Below is the solution given by LeetCode.

Instead of analyzing the problem in 4 cases, it broke it down to 2 cases (fundamentally the same with Solution 1):

  • If the node has a right child, the successor is somewhere lower in the tree. In this case, go one step right and then left till you can. This approach has O(H) time complexity, where H is a height of the tree.
  • Otherwise, the successor is somewhere upper in the tree. Here, instead passing information with an extra parameter, stack is used. The idea is to keep just one previous node during the inorder traversal. If that previous node is equal to p, then the current node is a successor of p.
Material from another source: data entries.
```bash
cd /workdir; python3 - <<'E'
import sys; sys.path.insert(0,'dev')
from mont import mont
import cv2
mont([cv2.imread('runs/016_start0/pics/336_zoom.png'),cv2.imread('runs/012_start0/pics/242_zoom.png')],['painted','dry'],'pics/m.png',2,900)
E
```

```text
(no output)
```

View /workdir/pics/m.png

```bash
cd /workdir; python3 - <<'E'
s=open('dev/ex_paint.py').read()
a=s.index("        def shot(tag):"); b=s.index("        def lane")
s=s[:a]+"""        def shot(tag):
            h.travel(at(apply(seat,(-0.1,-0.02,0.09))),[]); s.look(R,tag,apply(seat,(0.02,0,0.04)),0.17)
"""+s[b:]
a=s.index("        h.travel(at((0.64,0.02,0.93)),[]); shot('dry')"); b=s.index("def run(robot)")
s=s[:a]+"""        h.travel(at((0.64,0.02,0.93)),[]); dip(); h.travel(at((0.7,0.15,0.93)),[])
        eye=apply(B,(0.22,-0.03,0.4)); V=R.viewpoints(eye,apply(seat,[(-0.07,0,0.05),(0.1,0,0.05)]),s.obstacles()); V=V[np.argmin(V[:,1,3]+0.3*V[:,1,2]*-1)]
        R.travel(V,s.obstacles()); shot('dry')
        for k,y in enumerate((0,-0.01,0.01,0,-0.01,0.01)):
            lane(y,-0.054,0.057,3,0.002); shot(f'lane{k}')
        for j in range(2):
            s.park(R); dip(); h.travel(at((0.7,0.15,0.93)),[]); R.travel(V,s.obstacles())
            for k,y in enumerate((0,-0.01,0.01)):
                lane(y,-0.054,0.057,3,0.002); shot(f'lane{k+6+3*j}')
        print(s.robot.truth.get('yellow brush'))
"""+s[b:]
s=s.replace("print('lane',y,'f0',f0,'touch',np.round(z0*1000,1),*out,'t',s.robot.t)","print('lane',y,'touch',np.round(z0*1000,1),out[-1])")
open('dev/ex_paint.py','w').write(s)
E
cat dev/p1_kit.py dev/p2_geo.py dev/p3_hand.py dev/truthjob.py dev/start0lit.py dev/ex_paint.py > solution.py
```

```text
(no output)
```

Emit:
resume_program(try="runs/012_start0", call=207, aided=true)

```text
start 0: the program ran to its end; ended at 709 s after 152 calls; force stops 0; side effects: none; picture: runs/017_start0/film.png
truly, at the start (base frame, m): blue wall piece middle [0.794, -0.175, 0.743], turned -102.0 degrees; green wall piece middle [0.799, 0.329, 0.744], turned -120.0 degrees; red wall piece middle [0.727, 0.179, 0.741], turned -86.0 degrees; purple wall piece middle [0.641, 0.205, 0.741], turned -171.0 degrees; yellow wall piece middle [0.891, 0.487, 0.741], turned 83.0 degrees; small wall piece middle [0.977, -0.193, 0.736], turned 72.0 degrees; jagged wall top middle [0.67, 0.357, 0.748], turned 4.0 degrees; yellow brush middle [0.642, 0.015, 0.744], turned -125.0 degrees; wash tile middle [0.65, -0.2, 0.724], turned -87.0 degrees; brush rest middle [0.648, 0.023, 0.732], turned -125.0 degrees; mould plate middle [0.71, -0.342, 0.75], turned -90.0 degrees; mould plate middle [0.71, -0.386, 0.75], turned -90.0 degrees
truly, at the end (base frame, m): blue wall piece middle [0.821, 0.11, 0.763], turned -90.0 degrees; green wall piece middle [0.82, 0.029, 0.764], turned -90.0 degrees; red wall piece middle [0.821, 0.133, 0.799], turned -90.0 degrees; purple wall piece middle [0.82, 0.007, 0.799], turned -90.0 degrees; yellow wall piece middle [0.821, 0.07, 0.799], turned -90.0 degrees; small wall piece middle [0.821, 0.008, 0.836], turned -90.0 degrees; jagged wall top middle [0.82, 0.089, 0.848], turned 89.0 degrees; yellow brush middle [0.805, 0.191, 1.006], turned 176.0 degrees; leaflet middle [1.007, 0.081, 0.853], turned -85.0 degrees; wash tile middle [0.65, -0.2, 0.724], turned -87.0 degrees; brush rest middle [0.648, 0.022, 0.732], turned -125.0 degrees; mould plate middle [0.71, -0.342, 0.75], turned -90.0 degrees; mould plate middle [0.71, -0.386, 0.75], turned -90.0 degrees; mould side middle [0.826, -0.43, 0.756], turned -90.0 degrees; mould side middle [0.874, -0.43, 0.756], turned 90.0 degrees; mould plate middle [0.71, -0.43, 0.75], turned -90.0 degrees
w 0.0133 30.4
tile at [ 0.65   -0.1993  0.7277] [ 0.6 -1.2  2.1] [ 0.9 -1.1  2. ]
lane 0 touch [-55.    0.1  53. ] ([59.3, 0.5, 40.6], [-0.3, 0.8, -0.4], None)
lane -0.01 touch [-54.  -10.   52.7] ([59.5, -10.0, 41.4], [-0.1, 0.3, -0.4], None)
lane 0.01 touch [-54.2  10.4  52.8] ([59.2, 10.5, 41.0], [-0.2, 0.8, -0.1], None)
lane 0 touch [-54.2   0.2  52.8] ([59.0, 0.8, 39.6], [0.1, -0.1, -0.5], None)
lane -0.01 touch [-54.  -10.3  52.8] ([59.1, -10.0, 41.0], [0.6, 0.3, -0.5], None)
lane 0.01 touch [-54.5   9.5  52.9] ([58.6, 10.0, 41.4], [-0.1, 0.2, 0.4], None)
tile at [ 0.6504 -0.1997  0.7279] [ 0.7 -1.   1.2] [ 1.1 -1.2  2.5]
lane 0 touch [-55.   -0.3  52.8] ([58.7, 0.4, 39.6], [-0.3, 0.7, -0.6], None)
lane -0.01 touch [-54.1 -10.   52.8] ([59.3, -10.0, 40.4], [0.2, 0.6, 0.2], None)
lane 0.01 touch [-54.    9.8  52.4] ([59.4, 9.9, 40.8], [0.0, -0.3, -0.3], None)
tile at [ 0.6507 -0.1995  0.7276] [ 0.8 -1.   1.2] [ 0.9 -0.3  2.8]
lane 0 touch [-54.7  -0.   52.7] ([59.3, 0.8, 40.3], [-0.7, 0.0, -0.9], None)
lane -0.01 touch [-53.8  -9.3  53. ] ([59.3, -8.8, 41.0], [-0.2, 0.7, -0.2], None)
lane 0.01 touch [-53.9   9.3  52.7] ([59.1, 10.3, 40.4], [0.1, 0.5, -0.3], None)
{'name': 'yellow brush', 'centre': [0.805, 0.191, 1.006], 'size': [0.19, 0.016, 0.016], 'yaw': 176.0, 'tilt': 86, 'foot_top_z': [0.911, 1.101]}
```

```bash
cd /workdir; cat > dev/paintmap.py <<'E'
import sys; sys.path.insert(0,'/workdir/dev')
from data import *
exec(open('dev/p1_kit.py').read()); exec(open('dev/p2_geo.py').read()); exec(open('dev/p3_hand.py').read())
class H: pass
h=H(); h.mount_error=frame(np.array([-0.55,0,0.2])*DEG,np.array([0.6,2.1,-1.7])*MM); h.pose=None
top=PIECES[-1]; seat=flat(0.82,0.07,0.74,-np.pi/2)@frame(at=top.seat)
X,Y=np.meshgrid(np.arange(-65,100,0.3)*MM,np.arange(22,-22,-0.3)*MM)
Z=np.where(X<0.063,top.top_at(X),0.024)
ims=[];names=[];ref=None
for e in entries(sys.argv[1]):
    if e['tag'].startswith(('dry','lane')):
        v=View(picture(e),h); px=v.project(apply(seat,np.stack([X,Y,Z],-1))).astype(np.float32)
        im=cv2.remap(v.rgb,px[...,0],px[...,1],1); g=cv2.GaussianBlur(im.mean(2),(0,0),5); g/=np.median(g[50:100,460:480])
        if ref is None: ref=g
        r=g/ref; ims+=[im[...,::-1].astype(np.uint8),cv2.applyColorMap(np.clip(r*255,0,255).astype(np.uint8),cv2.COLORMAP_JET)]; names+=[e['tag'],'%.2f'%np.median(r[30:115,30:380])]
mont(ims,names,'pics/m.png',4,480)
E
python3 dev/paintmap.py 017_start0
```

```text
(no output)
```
    • Go left till you can, adding nodes in stack.
    • Pop out the last node. If its predecessor is equal to p, return that last node. Otherwise, save that node to be the predecessor in the next turn of the loop.
    • Go one step right. This approach has O(H) time complexity. Basically, this approach is universal and could be used for the case 1 as well. We simply don’t do that because the approach 1 is faster.
class Solution {
  public TreeNode inorderSuccessor(TreeNode root, TreeNode p) {
    // the successor is somewhere lower in the right subtree
    // successor: one step right and then left till you can
    if (p.right != null) {
      p = p.right;
      while (p.left != null) p = p.left;
      return p;
    }

    // the successor is somewhere upper in the tree
    ArrayDeque<TreeNode> stack = new ArrayDeque<>();
    int inorder = Integer.MIN_VALUE;

    // inorder traversal : left -> node -> right
    while (!stack.isEmpty() || root != null) {
      // 1. go left till you can
      while (root != null) {
        stack.push(root);
        root = root.left;
      }

      // 2. all logic around the node
      root = stack.pop();
      // if the previous node was equal to p
      // then the current node is its successor
      if (inorder == p.val) return root;
      inorder = root.val;

      // 3. go one step right
      root = root.right;
    }

    // there is no successor
    return null;
  }
}
  • Runtime: 2 ms, faster than 100.00% of Java online submissions for Inorder Successor in BST.
  • Memory Usage: 37.2 MB, less than 5.06% of Java online submissions for Inorder Successor in BST.